Key messages for emergency departments - physicians and managers

1. You are in an important position to improve antibiotic prescribing in both inpatients and outpatients, since your facility sits at the interface of the hospital and the community [77].

2. Antibiotic regimens started in your department strongly influence what therapy is continued in the hospital and community settings [77].


3. Clinical tasks related to improving antibiotic use include [102] [expert consensus]:

a) Following local evidence-based antibiotic guidelines for common infections;

b) Deciding on the first antibiotic dose for inpatients;

c) Taking relevant cultures, before starting antibiotic therapy, which will allow antibiotic therapy to be tailored or stopped during hospitalisation;

d) Communicating all relevant patient background and treatment decisions to in- or out-patient follow-up practitioners.

e) Informing patients (and their families) about the indication for an antibiotic prescription, possible side effects, and their proper use.

4. Departmental tasks include [77] [expert consensus]:

a) Making available evidence-based hospital antibiotic guidelines and clinical pathways for diagnosing, treating and managing the most common infections encountered in your department (i.e. respiratory tract infections, skin and soft tissue infections, urinary tract infections and sepsis).

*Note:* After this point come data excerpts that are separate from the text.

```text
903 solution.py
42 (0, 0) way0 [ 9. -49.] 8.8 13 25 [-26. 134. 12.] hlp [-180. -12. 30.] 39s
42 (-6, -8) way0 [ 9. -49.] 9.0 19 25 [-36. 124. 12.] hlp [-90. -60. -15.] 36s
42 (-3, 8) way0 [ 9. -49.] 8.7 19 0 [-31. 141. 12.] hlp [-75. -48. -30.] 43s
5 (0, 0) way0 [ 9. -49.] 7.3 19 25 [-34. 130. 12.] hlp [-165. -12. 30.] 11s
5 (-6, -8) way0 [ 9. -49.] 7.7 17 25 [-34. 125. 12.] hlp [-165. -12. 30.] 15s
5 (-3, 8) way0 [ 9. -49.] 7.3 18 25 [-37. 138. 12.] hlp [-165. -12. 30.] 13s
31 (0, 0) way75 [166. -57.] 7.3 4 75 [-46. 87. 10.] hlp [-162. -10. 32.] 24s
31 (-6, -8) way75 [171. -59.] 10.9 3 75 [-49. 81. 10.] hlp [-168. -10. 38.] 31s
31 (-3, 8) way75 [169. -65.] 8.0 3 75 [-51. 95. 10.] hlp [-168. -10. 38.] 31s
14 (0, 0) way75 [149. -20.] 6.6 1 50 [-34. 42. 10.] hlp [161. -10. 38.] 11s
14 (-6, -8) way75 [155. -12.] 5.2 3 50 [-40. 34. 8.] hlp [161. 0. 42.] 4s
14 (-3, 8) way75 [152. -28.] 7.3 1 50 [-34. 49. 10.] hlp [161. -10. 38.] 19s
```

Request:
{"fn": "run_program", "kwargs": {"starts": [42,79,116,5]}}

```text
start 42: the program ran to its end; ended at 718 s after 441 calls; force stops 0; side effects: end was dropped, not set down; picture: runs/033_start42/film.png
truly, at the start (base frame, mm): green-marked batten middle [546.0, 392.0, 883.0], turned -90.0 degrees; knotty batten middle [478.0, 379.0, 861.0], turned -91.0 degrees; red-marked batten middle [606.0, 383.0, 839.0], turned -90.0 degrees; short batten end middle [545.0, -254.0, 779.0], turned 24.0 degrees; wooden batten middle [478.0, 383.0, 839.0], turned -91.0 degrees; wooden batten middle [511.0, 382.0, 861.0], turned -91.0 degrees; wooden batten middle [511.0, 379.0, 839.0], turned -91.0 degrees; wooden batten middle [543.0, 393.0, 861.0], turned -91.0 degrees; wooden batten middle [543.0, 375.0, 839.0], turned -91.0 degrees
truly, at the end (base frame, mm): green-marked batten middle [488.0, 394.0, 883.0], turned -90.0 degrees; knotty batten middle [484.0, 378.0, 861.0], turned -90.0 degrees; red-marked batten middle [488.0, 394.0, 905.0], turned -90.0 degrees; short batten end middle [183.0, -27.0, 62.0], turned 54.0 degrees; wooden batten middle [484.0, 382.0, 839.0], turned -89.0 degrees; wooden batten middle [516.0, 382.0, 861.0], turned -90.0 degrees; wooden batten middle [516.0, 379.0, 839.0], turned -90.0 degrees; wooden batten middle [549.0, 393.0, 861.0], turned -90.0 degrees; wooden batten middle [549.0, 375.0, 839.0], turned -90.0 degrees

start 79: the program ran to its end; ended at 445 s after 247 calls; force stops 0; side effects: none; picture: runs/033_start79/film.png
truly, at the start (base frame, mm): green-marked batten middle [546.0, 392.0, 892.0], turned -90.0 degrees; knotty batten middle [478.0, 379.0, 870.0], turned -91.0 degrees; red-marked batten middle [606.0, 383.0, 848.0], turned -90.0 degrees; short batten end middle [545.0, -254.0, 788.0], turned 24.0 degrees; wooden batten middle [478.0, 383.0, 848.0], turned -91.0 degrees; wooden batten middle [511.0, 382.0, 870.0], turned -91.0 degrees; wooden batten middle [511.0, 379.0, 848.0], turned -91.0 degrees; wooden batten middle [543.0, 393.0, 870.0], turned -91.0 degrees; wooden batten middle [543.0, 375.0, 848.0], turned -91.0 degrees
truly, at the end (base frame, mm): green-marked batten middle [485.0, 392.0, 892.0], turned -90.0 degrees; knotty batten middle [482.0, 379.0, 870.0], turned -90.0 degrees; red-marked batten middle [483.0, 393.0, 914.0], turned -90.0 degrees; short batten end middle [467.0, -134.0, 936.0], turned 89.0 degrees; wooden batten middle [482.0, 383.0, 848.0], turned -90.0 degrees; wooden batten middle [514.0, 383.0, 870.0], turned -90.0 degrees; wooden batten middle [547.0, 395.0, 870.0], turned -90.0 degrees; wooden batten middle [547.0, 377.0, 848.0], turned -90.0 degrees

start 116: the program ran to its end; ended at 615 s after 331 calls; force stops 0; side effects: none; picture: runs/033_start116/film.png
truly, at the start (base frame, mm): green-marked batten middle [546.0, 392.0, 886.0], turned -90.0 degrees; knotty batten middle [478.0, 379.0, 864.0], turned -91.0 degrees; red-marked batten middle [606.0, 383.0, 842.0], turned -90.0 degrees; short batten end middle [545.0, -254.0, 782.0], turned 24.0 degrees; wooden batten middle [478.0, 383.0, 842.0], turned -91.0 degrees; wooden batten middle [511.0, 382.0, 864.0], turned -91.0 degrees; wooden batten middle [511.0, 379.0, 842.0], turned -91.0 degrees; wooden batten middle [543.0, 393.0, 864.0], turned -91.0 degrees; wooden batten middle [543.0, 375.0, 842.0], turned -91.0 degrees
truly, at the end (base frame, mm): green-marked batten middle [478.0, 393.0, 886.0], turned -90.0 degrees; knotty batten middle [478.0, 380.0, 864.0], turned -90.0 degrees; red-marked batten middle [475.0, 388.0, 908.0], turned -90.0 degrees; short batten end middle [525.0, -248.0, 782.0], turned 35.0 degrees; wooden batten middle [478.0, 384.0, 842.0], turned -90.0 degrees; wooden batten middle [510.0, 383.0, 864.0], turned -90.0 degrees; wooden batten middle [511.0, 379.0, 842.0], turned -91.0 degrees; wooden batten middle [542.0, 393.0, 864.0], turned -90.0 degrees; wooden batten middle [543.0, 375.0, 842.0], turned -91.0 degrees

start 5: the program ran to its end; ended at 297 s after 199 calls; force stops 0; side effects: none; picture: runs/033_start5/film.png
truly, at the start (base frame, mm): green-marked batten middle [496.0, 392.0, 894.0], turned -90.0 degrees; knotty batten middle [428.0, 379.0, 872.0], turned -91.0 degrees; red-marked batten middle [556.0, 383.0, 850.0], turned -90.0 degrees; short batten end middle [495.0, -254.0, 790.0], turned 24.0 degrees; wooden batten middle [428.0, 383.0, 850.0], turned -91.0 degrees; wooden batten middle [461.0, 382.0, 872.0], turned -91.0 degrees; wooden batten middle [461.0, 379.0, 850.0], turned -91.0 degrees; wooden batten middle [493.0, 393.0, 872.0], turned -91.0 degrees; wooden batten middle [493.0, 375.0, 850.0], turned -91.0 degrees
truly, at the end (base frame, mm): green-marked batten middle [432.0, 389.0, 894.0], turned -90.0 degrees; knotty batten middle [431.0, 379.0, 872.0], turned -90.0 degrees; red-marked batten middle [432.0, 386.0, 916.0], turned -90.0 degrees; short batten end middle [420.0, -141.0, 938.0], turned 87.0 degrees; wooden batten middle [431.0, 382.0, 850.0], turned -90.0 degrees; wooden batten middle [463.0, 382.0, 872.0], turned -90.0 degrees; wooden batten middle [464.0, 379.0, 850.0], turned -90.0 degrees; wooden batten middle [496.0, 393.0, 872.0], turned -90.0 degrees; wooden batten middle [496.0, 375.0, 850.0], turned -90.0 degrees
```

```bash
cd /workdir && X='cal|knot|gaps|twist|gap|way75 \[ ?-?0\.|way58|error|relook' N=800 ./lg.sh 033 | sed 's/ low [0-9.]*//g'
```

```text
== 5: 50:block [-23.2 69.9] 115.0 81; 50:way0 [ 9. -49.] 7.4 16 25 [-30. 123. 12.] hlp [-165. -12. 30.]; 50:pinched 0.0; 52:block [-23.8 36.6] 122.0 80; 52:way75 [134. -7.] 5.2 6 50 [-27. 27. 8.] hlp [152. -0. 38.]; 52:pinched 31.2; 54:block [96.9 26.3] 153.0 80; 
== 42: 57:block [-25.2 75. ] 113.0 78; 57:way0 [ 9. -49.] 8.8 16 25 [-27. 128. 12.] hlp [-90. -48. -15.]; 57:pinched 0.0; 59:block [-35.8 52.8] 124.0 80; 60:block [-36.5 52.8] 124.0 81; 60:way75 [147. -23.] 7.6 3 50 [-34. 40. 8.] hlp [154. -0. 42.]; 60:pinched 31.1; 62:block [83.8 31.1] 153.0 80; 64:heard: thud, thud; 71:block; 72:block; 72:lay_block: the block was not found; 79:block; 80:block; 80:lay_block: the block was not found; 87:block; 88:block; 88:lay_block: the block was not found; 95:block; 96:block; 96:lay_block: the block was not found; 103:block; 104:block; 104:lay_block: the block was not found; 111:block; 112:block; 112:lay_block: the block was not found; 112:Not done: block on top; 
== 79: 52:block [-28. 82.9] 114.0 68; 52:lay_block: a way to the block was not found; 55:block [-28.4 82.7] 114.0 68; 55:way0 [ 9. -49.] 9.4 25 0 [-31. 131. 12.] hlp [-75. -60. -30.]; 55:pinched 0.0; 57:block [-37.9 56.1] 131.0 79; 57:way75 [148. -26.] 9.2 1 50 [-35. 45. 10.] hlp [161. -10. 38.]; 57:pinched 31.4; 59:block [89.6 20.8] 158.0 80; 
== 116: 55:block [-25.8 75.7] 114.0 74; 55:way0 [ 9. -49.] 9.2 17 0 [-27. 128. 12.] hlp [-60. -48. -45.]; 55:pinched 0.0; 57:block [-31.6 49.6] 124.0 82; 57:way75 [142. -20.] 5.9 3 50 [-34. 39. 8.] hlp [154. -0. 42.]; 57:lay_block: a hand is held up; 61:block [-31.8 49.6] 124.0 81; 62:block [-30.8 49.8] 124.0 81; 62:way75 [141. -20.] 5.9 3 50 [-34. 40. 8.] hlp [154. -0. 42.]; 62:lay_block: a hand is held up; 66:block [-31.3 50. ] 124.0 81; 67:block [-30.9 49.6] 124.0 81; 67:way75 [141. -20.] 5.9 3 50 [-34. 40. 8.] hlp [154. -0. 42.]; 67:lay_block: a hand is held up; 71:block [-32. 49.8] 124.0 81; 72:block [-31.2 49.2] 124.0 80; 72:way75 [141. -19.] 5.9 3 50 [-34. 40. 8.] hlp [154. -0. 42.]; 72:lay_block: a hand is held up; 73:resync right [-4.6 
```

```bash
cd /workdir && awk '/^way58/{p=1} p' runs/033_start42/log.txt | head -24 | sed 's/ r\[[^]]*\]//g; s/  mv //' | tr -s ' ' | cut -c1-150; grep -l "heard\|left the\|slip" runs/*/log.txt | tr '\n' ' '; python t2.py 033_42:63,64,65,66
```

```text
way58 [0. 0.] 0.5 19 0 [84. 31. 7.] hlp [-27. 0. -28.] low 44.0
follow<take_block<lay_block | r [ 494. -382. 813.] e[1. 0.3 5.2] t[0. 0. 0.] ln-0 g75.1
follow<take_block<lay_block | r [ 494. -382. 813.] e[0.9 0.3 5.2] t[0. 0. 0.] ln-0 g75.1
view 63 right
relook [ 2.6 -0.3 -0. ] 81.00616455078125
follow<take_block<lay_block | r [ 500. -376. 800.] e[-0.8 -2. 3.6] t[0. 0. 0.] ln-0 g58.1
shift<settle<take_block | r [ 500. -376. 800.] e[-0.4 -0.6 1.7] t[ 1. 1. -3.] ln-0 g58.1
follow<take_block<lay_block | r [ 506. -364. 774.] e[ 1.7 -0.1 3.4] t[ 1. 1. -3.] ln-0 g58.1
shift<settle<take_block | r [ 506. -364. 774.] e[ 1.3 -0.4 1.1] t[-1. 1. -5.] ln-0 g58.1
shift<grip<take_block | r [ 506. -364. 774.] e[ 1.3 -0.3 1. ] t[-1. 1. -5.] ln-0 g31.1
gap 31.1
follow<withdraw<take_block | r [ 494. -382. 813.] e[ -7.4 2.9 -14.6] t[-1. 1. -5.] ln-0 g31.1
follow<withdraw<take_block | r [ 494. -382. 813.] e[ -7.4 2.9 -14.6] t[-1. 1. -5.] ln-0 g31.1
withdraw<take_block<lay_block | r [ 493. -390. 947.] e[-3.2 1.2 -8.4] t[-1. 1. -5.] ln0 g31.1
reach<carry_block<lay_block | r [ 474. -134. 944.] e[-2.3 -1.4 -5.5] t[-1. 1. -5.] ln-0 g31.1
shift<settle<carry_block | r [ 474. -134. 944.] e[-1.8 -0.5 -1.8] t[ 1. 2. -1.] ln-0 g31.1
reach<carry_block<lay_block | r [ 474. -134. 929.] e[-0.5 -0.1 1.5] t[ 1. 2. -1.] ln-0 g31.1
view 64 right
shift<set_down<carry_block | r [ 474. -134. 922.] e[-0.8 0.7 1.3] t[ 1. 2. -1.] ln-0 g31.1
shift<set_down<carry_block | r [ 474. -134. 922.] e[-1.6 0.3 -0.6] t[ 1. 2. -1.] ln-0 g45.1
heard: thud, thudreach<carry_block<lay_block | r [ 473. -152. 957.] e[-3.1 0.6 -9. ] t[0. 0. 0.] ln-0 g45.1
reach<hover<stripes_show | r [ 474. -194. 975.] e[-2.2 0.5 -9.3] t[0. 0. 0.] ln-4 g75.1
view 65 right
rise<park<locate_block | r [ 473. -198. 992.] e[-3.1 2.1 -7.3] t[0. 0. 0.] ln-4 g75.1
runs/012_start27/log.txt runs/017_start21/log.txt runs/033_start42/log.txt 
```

This should include the indication, drug choice, dose, route of administration and duration of treatment.

b) Ensuring guidelines incorporate local microbiology and antibiotic resistance patterns, and reflect existing hospital formulary.

c) Strengthening real-time follow-up and interpretation of microbiological culture data, by coordinating with the microbiology laboratory to efficiently share results to prescribers.

d) Educating staff on infectious diseases and prudent use of antibiotics.

Things you can do

5. Follow antibiotic treatment protocols, based on evidence-based guidelines (e.g. for sepsis [74], urinary tract infections [103], skin and soft tissue infections [104]), and apply infection prevention and control measures that are established in your setting [31] [expert consensus].

6. Take a thorough patient history when you prescribe an antibiotic, including recent antibiotic use, drug allergies, use of immunosuppressive therapy, and risk factors for antibiotic resistance (for example, recent hospitalisation, recent procedure or recent travel outside of Europe) [31].

7. Remain aware of local antibiotic resistance patterns in the community, hospital and department [31] [expert consensus].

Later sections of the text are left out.